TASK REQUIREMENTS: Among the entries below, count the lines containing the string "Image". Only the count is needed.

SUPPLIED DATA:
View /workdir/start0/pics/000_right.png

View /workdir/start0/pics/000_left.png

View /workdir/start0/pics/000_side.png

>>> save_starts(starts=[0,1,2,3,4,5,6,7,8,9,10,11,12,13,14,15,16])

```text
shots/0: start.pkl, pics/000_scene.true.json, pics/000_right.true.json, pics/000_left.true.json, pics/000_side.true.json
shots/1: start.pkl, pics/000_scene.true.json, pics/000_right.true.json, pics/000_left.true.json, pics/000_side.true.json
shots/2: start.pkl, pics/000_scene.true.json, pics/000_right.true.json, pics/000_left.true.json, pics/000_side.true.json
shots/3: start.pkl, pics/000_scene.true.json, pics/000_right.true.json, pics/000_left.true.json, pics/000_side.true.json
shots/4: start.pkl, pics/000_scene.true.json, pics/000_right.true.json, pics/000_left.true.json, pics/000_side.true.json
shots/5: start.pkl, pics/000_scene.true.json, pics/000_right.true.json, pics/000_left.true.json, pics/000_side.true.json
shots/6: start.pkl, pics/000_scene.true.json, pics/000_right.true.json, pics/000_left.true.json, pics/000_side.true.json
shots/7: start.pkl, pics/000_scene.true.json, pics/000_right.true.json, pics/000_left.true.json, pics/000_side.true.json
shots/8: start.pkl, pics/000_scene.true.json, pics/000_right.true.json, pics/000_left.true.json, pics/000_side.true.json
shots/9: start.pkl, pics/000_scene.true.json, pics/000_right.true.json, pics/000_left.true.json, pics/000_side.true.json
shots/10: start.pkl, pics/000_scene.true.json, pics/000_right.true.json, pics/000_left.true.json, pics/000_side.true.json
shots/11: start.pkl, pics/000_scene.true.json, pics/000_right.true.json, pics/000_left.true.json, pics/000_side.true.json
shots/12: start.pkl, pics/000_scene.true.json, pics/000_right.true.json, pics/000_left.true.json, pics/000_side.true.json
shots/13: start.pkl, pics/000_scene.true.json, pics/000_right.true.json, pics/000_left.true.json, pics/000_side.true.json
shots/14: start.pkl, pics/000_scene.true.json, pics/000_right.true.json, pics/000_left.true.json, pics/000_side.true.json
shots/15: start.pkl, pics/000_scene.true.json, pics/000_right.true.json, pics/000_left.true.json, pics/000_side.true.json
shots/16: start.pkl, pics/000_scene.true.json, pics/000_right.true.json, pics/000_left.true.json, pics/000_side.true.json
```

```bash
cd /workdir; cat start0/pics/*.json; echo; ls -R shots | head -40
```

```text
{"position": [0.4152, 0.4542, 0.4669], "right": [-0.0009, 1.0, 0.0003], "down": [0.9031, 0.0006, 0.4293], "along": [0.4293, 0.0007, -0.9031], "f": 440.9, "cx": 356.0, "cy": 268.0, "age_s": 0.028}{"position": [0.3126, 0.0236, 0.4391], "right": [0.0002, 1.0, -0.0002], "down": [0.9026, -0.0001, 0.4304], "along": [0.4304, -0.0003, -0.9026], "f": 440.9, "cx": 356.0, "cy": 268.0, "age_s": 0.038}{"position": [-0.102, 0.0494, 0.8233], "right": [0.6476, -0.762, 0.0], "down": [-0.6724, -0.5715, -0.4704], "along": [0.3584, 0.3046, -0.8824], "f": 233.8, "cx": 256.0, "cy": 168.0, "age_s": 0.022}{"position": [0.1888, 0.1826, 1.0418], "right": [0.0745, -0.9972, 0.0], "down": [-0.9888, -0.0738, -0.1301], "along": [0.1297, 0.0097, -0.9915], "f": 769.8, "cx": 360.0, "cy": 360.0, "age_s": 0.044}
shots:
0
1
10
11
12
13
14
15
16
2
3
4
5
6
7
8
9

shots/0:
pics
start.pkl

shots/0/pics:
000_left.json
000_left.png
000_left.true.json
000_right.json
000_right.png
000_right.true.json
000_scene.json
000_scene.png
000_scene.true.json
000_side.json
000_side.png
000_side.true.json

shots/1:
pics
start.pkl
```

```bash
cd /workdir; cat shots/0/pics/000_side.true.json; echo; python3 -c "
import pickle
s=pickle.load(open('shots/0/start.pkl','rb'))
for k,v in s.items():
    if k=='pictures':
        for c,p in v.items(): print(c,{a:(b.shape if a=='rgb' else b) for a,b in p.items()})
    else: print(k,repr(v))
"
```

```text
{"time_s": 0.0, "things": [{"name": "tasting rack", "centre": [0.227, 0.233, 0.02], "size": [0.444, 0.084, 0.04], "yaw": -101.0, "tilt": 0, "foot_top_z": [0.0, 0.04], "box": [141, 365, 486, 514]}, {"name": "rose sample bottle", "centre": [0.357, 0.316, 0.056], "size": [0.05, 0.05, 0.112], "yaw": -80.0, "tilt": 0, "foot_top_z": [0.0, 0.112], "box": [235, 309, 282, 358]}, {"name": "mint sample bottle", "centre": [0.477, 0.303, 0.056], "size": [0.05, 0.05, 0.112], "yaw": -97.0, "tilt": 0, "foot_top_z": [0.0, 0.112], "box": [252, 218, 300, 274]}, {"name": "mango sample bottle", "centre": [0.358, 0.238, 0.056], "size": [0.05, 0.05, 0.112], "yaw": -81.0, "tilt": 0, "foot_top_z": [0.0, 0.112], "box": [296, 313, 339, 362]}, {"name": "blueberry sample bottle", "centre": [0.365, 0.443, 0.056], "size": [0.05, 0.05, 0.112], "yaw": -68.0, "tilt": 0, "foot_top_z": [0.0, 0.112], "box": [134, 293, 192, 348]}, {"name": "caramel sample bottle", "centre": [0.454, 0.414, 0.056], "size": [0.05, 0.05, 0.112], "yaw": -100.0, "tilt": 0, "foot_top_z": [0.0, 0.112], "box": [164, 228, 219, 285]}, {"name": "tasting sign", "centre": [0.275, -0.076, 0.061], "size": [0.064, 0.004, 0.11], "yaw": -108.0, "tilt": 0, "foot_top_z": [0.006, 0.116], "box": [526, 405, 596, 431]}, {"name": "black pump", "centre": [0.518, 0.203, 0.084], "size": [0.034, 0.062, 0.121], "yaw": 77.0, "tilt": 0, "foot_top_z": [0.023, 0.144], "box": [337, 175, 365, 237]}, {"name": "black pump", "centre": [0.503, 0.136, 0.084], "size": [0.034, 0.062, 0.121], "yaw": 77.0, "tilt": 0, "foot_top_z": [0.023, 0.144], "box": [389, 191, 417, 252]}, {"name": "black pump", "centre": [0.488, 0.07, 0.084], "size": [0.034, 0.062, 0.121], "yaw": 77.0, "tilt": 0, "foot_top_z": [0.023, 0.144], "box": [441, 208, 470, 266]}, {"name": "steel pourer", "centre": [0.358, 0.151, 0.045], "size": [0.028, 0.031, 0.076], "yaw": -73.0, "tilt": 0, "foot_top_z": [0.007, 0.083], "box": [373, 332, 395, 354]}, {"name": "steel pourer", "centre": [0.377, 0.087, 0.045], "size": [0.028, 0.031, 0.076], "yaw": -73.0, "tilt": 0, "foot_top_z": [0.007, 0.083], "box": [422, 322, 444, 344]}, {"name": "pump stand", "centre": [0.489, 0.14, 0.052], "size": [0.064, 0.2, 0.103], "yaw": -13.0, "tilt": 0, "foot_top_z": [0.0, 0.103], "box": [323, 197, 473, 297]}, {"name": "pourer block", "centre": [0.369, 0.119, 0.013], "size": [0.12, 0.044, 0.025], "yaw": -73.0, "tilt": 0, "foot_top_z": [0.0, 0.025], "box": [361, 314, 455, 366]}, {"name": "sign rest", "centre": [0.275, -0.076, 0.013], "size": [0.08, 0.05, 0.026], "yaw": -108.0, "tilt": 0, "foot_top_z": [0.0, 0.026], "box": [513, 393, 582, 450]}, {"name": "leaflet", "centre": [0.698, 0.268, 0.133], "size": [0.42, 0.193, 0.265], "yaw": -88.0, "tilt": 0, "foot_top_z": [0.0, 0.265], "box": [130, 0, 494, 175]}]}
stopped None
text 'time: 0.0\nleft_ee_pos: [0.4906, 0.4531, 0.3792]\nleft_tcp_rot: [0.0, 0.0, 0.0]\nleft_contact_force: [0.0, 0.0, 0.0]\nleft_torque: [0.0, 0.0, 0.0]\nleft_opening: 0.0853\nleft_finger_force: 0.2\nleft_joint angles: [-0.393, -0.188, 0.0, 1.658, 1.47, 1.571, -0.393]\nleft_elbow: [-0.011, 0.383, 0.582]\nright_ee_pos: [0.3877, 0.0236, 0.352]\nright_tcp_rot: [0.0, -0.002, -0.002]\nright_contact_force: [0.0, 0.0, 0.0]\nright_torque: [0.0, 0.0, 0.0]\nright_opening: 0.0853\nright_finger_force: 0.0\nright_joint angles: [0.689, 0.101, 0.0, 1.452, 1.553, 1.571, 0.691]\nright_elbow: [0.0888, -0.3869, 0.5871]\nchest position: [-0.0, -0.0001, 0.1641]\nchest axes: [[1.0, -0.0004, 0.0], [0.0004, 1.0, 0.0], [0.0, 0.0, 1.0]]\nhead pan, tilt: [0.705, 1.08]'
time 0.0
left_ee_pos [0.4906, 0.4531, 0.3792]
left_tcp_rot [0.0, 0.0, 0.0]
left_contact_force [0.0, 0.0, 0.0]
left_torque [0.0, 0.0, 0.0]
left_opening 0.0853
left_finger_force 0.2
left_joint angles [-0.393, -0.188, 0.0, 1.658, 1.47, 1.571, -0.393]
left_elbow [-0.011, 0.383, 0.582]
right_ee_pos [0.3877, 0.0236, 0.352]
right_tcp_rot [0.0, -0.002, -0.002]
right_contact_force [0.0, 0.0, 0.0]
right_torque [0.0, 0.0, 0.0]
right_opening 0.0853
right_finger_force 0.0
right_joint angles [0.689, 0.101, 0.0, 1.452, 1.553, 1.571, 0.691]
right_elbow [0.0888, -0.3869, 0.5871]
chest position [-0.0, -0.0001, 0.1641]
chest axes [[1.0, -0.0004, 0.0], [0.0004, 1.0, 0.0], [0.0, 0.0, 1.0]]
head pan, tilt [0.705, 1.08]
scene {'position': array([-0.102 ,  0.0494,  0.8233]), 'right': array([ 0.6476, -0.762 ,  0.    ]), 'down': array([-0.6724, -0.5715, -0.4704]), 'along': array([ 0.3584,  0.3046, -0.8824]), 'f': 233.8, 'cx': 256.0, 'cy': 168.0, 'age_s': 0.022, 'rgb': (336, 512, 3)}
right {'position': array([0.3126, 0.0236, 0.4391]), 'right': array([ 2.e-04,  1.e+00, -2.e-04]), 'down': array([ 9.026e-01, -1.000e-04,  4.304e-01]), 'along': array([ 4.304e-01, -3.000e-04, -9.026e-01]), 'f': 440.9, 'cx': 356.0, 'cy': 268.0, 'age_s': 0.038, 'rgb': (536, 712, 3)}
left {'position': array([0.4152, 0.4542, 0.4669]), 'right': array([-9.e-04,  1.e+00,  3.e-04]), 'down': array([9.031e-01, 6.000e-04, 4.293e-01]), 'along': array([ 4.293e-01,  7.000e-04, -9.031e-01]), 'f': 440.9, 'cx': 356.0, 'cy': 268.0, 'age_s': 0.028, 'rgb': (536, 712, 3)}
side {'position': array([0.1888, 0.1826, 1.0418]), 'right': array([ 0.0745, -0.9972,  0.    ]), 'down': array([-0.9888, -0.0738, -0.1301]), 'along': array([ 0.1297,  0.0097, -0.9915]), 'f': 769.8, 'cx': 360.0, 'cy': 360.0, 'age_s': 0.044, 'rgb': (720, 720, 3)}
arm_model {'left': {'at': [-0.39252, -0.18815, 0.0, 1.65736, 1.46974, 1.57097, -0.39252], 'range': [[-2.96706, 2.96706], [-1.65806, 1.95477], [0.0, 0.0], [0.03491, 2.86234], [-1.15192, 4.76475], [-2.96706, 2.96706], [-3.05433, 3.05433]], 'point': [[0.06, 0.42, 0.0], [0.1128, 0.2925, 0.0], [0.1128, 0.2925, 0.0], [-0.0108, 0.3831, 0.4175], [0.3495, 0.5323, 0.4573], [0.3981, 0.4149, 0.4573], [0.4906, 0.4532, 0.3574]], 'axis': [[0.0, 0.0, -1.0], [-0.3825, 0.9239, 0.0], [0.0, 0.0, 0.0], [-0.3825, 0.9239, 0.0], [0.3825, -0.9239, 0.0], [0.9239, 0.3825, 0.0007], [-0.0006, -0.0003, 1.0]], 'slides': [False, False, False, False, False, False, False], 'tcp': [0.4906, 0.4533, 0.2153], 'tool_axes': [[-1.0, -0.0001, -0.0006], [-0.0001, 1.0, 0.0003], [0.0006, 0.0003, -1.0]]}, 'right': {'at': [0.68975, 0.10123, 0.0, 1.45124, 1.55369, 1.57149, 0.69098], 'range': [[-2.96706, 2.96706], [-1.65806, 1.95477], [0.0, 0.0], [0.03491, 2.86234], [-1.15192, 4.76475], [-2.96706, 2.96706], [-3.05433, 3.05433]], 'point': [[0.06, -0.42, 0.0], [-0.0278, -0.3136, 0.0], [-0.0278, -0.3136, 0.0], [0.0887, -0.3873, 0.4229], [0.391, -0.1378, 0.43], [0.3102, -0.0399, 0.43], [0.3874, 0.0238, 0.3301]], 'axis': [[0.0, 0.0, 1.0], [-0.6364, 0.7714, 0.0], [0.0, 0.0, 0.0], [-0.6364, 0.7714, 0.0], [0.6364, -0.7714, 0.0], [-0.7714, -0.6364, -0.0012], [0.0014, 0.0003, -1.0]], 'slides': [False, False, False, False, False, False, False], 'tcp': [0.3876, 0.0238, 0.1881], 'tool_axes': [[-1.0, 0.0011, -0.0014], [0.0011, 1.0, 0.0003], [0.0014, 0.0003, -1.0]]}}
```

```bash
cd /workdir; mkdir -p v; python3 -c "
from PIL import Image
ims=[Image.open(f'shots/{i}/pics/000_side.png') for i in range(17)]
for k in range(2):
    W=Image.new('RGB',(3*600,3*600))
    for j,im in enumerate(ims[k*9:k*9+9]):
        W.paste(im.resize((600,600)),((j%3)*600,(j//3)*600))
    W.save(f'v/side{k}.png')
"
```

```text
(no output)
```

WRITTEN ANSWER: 3